Training Language Models to Follow Instructions With Human Feedback (2022)
July 24, 2025Increasing the number of parameters does not inherently improve a model’s ability to follow users’ intent. Large Language Models (LLMs) are typically trained to predict the next token in large-scale internet text corpora, but this objective does not explicitly encourage models to follow user instructions in a helpful and safe manner. [Training Language Models to Follow Instructions with Human Feedback](https://arxiv.org/pdf/2203.02155 introduces a method for aligning models with human intent using Reinforcement Learning from Human Feedback (RLHF).
In human evaluations, outputs from InstructGPT — a 1.3 billion parameter GPT-3 model fine-tuned with RLHF — were preferred over outputs from the much larger 175 billion parameter GPT-3. Similar to Deep Reinforcement Learning from Human Preferences, the authors collected human preference data to train a reward model that ranks model outputs by desirability.

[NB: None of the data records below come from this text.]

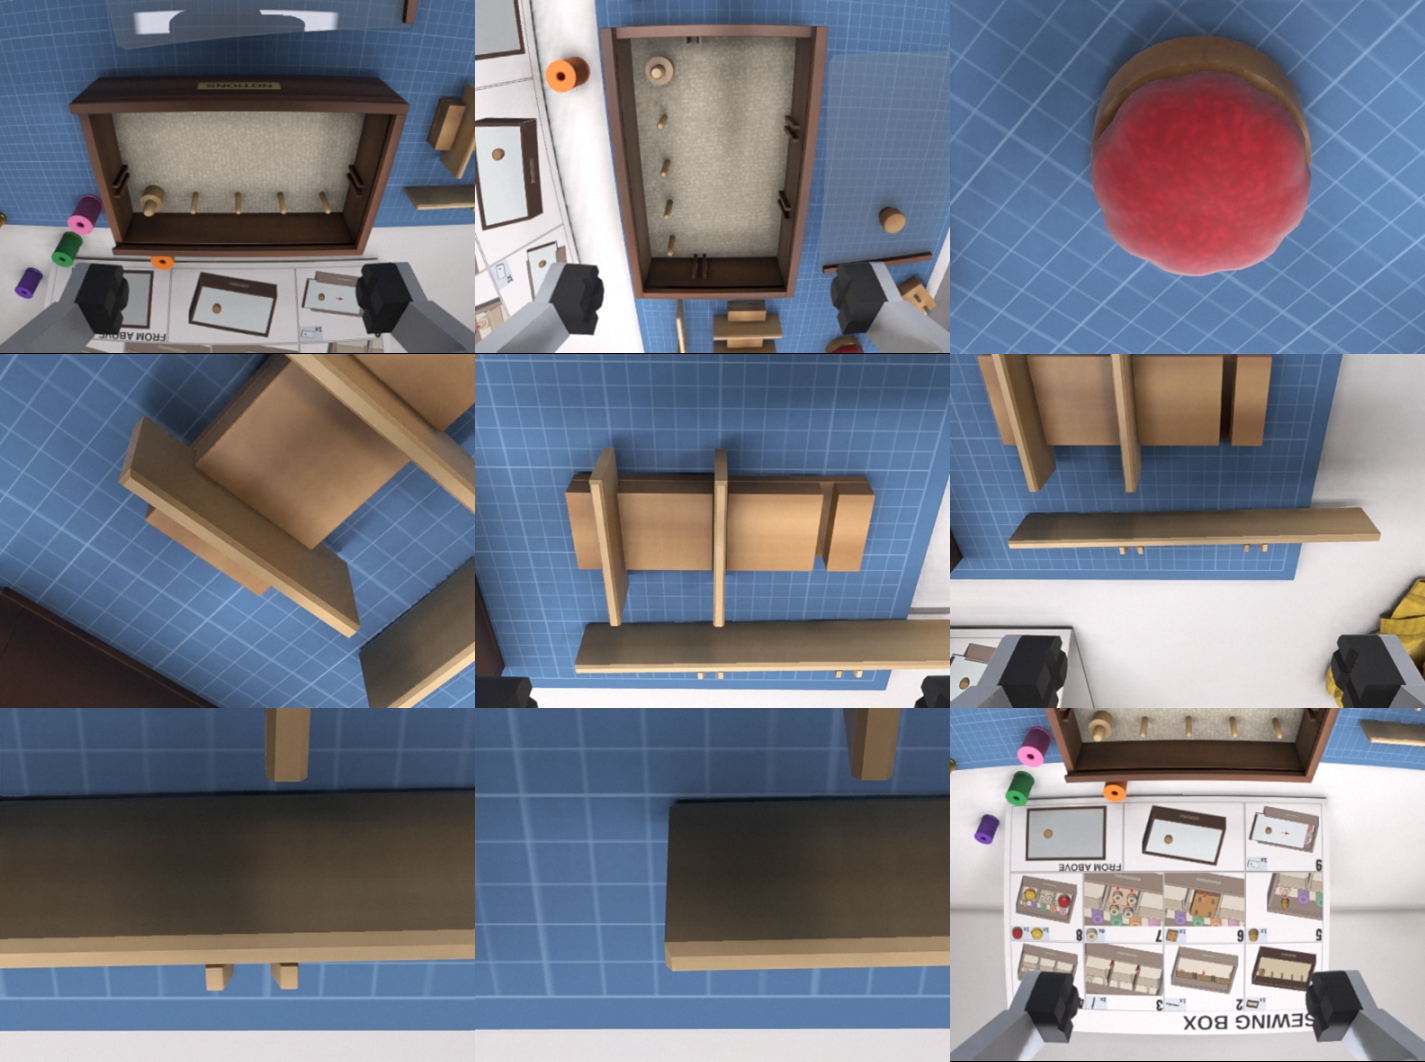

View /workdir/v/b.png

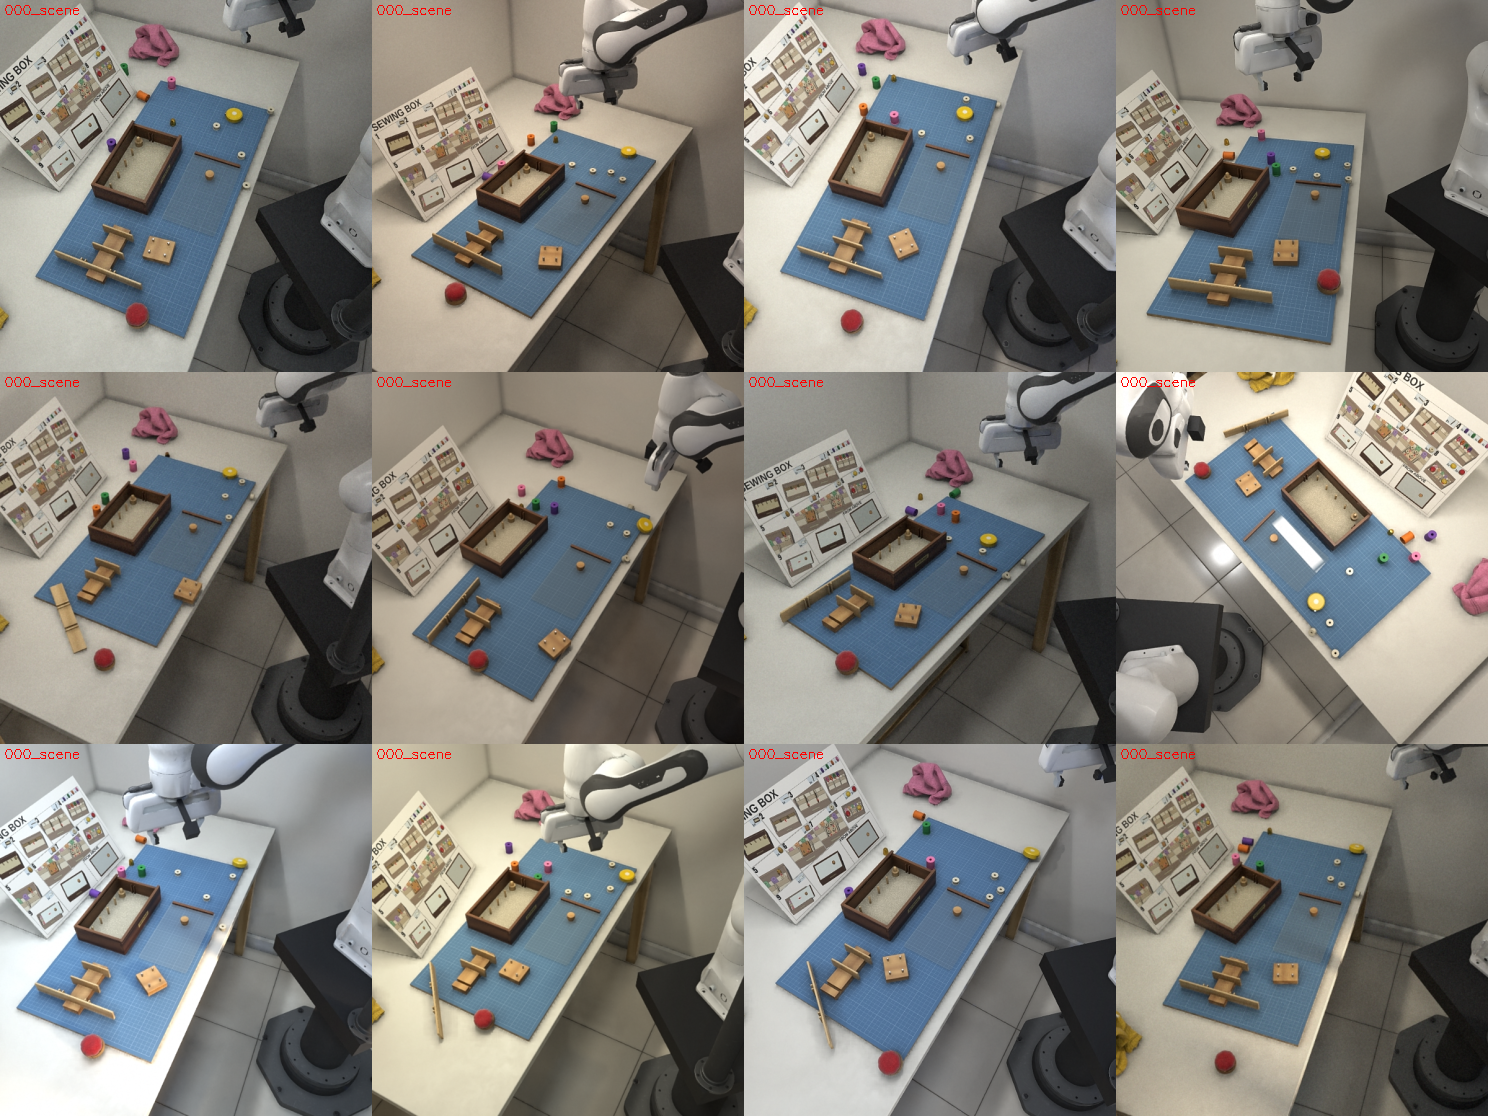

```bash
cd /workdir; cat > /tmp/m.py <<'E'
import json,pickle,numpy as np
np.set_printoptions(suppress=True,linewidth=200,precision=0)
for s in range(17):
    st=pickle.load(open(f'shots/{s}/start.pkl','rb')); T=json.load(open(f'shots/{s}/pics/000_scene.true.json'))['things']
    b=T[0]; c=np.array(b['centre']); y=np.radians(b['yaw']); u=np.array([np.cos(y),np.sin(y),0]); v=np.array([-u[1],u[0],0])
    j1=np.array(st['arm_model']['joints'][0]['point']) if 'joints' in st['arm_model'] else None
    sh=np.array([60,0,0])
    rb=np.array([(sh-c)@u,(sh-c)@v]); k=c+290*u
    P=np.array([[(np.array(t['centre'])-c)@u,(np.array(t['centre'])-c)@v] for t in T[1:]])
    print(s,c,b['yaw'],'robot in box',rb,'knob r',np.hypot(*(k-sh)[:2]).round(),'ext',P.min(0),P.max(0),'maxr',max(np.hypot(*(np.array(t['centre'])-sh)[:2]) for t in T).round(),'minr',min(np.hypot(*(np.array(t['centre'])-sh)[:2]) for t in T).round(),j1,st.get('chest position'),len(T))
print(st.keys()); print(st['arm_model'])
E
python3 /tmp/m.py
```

The RLHF process involved three main steps. First, a team of 40 labelers provided demonstrations of ideal outputs for prompts sourced from the OpenAI API, which were used to fine-tune GPT-3 via supervised learning. Next, the labelers created a dataset of human preference rankings by comparing multiple model-generated outputs for the same prompts. This dataset was used to train a reward model that assigns scalar scores to outputs based on human preferences. Finally, the policy model was fine-tuned using Proximal Policy Optimization (PPO), optimizing its outputs to maximize the reward model’s evaluations.